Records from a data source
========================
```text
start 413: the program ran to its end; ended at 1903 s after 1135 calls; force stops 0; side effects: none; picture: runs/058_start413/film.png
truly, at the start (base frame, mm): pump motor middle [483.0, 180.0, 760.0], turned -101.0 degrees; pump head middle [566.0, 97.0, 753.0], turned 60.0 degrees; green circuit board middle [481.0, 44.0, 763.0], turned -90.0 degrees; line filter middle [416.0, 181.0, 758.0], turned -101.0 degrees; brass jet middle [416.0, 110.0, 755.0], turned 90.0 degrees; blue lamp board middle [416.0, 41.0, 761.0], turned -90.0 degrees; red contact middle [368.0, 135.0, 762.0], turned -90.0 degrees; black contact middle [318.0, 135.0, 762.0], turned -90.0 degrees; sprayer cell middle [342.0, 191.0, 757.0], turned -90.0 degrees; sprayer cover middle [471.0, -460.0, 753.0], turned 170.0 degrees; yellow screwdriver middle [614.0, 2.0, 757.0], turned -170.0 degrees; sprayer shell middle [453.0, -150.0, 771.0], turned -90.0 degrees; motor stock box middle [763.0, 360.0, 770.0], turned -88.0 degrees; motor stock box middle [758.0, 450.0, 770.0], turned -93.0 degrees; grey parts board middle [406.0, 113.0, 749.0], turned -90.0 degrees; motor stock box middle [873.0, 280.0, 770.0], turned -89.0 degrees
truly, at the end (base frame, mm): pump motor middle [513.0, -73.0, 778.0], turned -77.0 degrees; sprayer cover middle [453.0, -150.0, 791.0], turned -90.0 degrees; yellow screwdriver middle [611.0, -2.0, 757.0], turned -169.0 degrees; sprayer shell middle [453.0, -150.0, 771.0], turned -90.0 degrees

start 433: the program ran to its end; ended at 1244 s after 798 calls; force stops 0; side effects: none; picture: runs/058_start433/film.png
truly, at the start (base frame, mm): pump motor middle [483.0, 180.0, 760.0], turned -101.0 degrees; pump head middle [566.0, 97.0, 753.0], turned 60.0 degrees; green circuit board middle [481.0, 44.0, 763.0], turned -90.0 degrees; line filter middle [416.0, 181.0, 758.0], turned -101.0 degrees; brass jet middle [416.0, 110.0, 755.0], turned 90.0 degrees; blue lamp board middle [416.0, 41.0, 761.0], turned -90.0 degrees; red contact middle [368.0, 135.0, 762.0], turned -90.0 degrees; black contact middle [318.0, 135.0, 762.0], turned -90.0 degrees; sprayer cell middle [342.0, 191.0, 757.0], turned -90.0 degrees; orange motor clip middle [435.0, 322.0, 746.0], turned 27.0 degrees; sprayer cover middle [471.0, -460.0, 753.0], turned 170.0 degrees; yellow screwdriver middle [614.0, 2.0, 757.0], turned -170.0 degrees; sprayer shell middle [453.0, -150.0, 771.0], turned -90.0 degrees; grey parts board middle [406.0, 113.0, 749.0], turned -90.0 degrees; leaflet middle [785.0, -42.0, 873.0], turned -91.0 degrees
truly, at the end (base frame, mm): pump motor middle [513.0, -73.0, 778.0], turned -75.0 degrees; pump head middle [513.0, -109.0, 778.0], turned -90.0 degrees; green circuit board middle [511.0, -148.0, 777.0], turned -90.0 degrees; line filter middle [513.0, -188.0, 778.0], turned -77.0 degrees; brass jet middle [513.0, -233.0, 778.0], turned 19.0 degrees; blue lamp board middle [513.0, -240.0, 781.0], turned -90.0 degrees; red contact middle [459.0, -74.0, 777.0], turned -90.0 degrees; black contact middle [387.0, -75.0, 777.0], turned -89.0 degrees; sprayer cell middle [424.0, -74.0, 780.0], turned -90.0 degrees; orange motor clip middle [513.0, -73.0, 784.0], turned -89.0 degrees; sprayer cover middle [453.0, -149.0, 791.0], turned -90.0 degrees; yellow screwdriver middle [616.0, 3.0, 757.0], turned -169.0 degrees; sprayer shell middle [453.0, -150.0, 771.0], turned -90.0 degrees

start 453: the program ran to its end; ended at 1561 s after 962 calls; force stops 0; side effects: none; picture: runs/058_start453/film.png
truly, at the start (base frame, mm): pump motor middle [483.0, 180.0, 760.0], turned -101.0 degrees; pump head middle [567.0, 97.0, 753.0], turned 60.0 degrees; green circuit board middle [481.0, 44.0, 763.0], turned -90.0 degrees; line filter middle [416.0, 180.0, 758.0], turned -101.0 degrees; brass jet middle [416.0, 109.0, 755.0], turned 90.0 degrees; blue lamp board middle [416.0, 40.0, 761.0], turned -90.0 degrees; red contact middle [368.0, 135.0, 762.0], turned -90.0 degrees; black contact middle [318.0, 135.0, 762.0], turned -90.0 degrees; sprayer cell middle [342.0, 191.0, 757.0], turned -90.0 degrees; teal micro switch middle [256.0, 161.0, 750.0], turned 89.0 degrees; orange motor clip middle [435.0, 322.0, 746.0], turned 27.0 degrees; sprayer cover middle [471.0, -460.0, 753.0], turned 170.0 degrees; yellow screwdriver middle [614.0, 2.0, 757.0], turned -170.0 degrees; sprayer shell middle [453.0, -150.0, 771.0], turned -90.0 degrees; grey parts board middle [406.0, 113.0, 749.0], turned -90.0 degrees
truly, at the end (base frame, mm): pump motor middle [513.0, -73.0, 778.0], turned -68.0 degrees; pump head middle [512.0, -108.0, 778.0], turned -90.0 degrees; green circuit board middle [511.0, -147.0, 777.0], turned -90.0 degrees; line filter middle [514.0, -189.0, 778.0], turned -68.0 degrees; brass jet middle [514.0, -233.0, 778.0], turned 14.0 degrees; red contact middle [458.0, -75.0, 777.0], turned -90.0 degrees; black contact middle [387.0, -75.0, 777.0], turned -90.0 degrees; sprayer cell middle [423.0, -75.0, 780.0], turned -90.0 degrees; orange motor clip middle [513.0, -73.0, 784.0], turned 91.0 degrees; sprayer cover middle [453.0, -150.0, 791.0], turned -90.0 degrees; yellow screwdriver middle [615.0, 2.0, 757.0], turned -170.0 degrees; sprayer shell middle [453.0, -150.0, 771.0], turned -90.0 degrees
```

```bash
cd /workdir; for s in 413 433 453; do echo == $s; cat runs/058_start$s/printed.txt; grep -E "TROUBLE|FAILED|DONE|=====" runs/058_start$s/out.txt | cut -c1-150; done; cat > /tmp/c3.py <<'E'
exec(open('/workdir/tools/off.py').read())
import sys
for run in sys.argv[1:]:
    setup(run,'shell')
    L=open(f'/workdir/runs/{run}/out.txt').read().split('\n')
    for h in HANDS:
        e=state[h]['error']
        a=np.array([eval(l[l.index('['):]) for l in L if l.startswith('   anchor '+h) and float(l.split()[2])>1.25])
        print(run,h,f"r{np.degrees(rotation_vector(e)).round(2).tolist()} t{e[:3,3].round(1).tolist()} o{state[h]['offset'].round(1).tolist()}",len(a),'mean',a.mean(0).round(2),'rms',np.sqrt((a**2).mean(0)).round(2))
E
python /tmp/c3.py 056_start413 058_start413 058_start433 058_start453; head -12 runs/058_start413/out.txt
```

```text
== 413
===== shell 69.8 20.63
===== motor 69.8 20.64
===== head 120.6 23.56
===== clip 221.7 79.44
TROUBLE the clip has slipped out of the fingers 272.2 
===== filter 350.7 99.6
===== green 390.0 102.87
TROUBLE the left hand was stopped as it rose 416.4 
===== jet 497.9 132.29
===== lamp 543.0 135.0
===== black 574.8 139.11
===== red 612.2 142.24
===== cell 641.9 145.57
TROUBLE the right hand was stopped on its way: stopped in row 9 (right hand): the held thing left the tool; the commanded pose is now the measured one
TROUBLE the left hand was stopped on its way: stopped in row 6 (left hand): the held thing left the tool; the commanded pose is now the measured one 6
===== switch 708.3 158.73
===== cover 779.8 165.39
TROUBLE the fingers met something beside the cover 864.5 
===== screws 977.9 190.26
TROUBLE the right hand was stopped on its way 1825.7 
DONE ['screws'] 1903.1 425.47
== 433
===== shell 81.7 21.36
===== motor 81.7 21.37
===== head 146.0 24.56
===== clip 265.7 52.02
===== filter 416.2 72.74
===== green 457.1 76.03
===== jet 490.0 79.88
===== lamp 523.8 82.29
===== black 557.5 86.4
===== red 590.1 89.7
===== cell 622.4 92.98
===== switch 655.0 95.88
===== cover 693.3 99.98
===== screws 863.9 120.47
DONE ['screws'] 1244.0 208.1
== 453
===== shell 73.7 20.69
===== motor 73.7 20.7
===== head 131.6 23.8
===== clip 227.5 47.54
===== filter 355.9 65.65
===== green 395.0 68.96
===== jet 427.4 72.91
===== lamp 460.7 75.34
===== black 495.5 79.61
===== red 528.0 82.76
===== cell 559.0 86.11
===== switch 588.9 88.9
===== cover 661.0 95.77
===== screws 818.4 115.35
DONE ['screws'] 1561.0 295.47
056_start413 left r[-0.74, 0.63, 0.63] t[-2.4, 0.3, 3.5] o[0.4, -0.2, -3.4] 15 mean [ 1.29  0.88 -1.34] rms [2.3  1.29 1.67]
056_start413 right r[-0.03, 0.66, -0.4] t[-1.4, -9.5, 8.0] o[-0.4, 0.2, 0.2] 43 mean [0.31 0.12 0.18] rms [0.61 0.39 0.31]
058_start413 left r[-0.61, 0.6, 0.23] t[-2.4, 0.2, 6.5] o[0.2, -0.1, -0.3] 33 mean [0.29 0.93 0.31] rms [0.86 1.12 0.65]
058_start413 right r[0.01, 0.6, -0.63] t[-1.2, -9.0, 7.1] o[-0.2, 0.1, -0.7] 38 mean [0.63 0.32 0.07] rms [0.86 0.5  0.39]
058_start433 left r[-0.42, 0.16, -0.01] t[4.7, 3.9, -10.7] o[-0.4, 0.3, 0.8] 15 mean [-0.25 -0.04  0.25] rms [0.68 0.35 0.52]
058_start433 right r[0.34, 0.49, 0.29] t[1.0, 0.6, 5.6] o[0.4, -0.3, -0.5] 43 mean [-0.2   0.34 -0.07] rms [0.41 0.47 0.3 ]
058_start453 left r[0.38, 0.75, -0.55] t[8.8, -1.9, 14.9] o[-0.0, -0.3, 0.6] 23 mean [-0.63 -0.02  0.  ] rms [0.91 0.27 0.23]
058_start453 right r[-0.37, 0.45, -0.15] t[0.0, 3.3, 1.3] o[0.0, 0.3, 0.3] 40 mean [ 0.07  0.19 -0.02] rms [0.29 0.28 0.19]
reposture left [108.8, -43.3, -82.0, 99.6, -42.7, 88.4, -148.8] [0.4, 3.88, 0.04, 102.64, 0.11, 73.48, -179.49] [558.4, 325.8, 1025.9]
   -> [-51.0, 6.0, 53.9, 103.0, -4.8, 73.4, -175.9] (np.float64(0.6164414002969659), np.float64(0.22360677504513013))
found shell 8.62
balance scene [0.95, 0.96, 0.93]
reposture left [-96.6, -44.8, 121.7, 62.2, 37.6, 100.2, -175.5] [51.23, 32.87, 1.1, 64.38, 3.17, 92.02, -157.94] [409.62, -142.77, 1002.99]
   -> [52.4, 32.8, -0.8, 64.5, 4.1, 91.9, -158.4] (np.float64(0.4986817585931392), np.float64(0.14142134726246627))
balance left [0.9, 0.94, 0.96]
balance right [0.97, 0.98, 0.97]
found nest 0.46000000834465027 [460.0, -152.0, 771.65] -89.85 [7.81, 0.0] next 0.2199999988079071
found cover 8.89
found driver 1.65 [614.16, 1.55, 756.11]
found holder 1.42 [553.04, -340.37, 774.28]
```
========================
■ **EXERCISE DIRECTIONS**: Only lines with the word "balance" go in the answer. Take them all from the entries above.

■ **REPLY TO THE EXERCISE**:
balance scene [0.95, 0.96, 0.93]
balance left [0.9, 0.94, 0.96]
balance right [0.97, 0.98, 0.97]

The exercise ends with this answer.